Hugh, brought to the islands by his father as a teenager, tries to raise a family on St Martins, drawn by the beauty of the islands and a taste for self reliance and freedom, but when his wife returns to the mainland, taking their young son with her, Hugh feels abandoned, betrayed, leaving him bitter and isolated.

Gradually throughout the book the lives of these 3 people become intertwined and when, on a school trip to the mainland, a young girl disappears, all three are drawn into the mystery and are each forced to face their own past and follow their heart and reason, making simple choices to resolve issues of identity and commitment.

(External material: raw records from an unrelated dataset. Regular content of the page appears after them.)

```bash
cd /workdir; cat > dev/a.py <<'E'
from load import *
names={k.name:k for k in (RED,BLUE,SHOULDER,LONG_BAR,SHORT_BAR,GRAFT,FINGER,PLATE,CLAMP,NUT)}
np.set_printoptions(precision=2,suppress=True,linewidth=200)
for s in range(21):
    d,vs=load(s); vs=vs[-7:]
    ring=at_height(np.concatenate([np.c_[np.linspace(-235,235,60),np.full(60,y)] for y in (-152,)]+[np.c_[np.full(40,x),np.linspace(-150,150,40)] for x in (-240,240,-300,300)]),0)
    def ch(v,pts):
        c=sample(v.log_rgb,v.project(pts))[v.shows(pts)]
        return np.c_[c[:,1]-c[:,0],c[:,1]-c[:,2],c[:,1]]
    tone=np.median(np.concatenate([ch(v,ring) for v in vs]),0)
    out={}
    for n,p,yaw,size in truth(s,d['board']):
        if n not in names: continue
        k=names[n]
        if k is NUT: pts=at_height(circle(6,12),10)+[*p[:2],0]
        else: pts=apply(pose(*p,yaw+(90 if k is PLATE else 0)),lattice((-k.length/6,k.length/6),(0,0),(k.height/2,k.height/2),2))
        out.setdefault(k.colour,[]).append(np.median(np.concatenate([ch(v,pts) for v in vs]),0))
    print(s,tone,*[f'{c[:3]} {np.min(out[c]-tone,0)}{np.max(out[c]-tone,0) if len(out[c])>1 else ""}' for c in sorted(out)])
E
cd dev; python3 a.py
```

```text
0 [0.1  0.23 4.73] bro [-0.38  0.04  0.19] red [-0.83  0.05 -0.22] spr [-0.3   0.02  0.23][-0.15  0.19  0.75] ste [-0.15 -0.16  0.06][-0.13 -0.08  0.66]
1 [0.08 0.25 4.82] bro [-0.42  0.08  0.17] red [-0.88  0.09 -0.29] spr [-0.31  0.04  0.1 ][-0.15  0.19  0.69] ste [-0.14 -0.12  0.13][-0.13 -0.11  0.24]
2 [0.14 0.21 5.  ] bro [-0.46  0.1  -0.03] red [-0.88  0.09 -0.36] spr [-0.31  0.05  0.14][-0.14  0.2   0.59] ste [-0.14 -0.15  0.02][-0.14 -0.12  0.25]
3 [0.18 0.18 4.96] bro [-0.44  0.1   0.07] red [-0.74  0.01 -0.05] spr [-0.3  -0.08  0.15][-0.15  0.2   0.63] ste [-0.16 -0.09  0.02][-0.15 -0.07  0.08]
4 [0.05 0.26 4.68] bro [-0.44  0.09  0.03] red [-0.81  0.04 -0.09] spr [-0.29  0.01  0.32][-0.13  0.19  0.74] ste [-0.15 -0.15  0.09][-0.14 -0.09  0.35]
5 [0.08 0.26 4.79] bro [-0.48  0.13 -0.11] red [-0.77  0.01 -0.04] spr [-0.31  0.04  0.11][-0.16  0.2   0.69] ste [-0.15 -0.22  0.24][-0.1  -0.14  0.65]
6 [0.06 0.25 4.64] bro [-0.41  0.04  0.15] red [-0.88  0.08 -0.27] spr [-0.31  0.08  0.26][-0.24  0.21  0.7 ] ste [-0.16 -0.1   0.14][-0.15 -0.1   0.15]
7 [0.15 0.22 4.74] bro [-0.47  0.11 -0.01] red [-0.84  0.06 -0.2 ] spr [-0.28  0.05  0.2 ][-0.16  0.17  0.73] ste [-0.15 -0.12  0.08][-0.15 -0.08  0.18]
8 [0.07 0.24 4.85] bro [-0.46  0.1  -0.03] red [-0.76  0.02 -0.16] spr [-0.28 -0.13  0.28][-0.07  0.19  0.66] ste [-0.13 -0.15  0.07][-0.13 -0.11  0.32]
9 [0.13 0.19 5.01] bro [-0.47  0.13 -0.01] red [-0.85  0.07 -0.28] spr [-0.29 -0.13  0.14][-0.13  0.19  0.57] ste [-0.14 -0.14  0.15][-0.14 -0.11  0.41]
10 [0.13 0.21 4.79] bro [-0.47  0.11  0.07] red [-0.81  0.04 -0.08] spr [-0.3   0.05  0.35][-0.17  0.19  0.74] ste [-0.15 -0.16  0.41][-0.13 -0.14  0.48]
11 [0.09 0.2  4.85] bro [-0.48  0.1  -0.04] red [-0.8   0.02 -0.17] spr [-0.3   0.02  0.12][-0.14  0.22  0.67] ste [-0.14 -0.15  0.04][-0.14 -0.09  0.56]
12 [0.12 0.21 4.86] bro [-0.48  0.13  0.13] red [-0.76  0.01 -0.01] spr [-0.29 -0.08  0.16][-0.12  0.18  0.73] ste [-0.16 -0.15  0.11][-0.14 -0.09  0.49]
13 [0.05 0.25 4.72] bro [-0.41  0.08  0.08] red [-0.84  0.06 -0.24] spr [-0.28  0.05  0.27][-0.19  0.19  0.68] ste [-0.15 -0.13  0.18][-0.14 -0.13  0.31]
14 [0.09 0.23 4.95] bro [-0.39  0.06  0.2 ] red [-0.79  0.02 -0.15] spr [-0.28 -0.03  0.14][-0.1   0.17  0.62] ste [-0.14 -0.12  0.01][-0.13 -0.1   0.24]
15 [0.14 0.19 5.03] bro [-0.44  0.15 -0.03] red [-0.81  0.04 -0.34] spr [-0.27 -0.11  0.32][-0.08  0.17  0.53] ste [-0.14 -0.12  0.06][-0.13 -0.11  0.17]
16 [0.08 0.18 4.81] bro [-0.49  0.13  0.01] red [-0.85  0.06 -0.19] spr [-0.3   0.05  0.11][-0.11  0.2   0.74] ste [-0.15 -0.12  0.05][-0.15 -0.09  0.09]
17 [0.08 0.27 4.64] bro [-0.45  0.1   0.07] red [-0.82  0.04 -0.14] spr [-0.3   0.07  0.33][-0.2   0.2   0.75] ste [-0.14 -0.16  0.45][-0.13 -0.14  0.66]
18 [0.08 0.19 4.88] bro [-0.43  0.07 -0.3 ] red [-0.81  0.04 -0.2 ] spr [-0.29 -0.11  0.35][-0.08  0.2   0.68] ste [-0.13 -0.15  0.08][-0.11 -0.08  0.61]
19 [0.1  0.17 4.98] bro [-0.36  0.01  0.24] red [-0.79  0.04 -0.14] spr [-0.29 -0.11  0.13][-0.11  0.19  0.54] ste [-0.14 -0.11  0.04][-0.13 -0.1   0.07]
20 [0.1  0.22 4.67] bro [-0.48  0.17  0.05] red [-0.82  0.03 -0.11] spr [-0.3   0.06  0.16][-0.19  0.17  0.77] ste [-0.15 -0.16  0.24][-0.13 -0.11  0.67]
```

As a visitor to these beautiful islands I feel the authors descriptions of the people, the places, the ever changing weather and scenery of the islands are so captivating that the reader can really imagine themselves here - whether they are personally familiar with the islands or not.

The author observes very well, as I & I’m sure many others have, the way different people respond to the islands and what the islands mean to them. To some they are a place of calm, peace and serenity - a place to find safety and security - a place of escape, but also of freedom. To others they are enclosing, somewhere they could begin to feel trapped, claustrophobic even - somewhere they are happy to come on holiday to enjoy the scenery, the wildlife and the beaches - but they are glad when its time to go home. These feelings are reflected well in the characters of the book.

The landscape and atmosphere of the Scillies are sensitively captured and the way the peace, the simplicity, serenity and beauty, the spirit of the islands, gives these characters the space and time to find themselves, and accept and make peace with who they are, is a feeling with which I am sure many can identify.